De la pelea de los dos a mi por lo menos me quedaron unos pesos, el puñal y el revólver para mi colección. Dejé ahí tirados los cuerpos y me fui bailando. Había que irse rápido porque el carro negro yo ya lo había visto pasar. Todos sabíamos que era la poli, y las calles quedaban como de fantasmas. Una hora antes de que a estos dos les diera por matarse, la Negra estuvo recorriendo como cinco veces la acera entera de la cuadra intentando conseguir clientes y nada. Iba pa aquí y pa allá cada vez más desesperada. Me mareaba. Yo la vi porque me había encontrado una botellita de ron del bueno, el Havana, y me lo estaba tomando al frente, al lado del tarro de basura. Ahí fue que vi como la pobre Negra se fue al zaguán, a tomarse un trago, supongo. Si me hubiera caído mejor hasta le ofrecía del mío, pero me lo eché todo al buche casi que de un tirón. Y cuando me estaba dando los últimos traguitos, ahí yo ya andaba cerca al zaguán, y vi al Pedro cruzando a la carrera la calle. Cuando sacó el puñal para clavárselo por la espalda, dije: “mierda, pobre Negra”. Alzó la mano y te juro por mi abuelita que se veía como un murciélago. Pero la Negra no se iba a dejar matar así como si nada, y de pronto un disparo quebró la noche, mi botella vibró toda. Sí, cuando ya lo tenía encima de la espalda la Negra disparó y el Pedro pa atrás pa atrás pa atrás como tres pasos mientras se tambaleaba. A mi se me quedó un chorro de ron por el pescuezo bajando y con la boca abierta me tambaleé igual que el Pedro. Alcancé a ver que la Negra se sonreía macabra y le hablaba. Sí, te juro que le hablaba. Algo como que: “tu estás en na’a, Pedro”, así con ese acento de puertorra que tanto me gustaba. Y yo ya me había recostado a la pared mirando pa todo lado a ver si se venía el carro negro.

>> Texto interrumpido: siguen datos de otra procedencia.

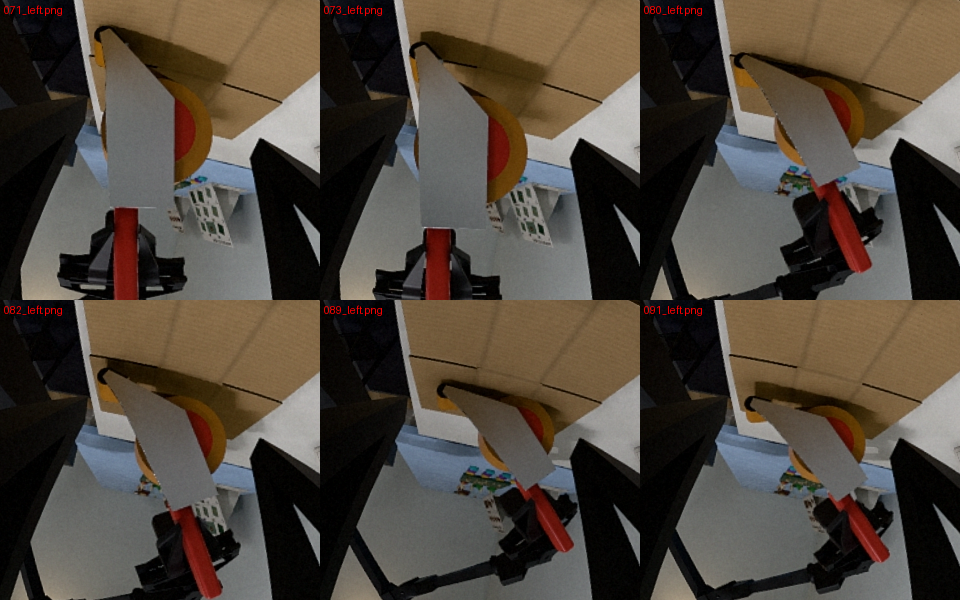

Cuando la Negra cayó dejando un sonido bien metálico en el piso, vi que hubo gente que cerró las ventanas de los edificios de enfrente, y ahí fue cuando me acerqué. A cada paso me iba dando más gracia. El brillito del diente de esa boca asquerosa de presumido me causó un ataque de risa. La vida te da sorpresas, sorpresas te da la vida, le decía al pedrito mientras le saqué la plata del gabán, y más me reí cuando vi que llevaba una estampita de la virgen de Guadalupe, pobre cabrón.
¿Y luego? Pues me fui cantando desafinado por el callejón para que no me fueran a agarrar los polis, así con mi actitud de como quien no ha visto nada de nada. Cuando de pronto alguien de una ventana del edificio de al lado me grito: “Colombiano, mejor que corras”. Miré para arriba a ver quién me había distinguido pero no vi a nadie. Las sirenas empezaron a sonar cerquita y yo iba pegando carrera a lo loco. Sudé todo el ron en cinco minutos. Casi que no los depisto. Solo pensaba: “a la cárcel no vuelvo en mi puta vida, y menos por encontrarme a Pedro”. Si el hijueputa se merecía morirse bien muerto, y cómo estaría de indignado allá en el mundo de las ánimas viendo que lo mató una mujer. ¡Ja! eso sí que me hacía reírme, aunque de la carrera no me quedara ni aliento.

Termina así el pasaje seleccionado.